South Korea’s SK Hynix popped around 4%. The memory chip maker is Nvidia’s top supplier of high-bandwidth memory used in AI applications. 

Samsung Electronics, which also supplies Nvidia with memory, was also up nearly 4%. The company has been working to catch up to SK Hynix in high-bandwidth memory to land more contracts with Nvidia. 

Taiwan Semiconductor Manufacturing Company, the world’s largest contract chipmaker, which produces most of Nvidia’s chip designs, rose 4% in Taipei.

“We expect Nvidia’s results to drive higher earnings estimates across the sector, including for its primary GPU supplier TSMC, memory vendors SK Hynix and Samsung, and the broader Asian subcomponent and assembly value chain,” Rolf Bulk, equity research analyst at New Street Research, told CNBC.
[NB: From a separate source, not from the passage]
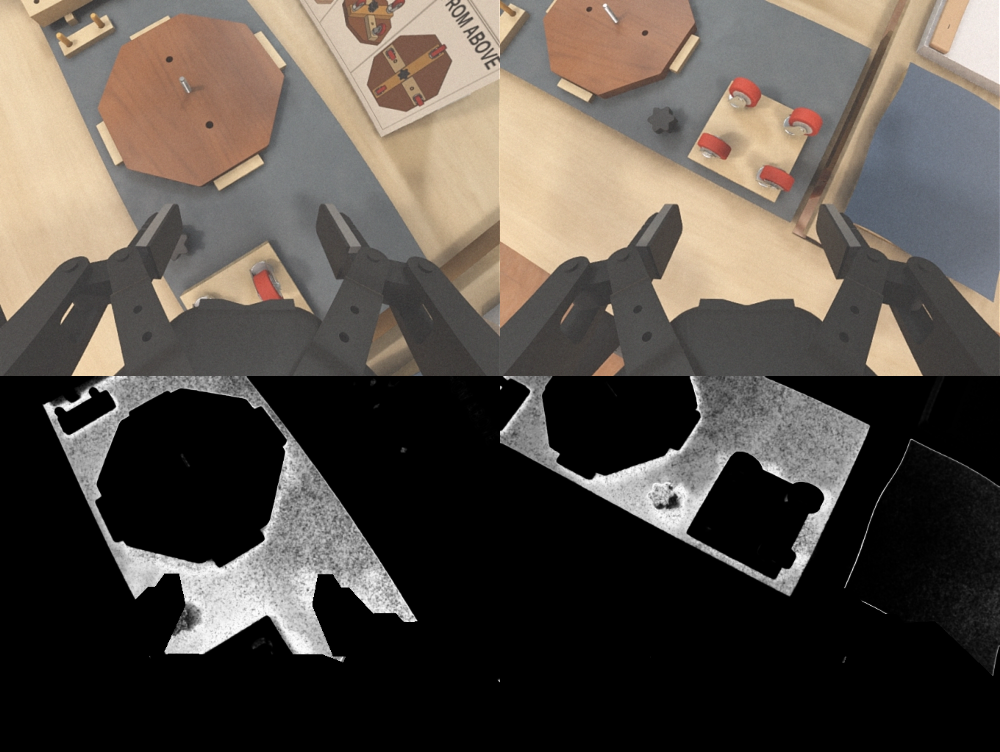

In Tokyo, Renesas Electronics, a key Nvidia supplier, added about 4%. Tokyo Electron, which provides essential chipmaking equipment to foundries that manufacture Nvidia’s chips, gained 5.87%. Another Japanese chip equipment maker, Lasertec, was up about 6%. 

Japanese tech conglomerate SoftBank skyrocketed nearly 7%, though the firm recently offloaded its shares of Nvidia. Softbank owns the majority of British semiconductor company Arm, which supplies Nvidia with chip architecture and designs.

SoftBank is also involved in a number of AI ventures that use Nvidia’s technology, including the $500 billion Stargate project for data centers in the U.S.

Nvidia’s sales and outlook are closely watched by the technology industry as a sign of the health of the AI boom, and its strong earnings could ease recent fears regarding an AI bubble.  

“There’s been a lot of talk about an AI bubble,” Nvidia CEO Jensen Huang told investors on an earnings call. “From our vantage point, we see something very different.”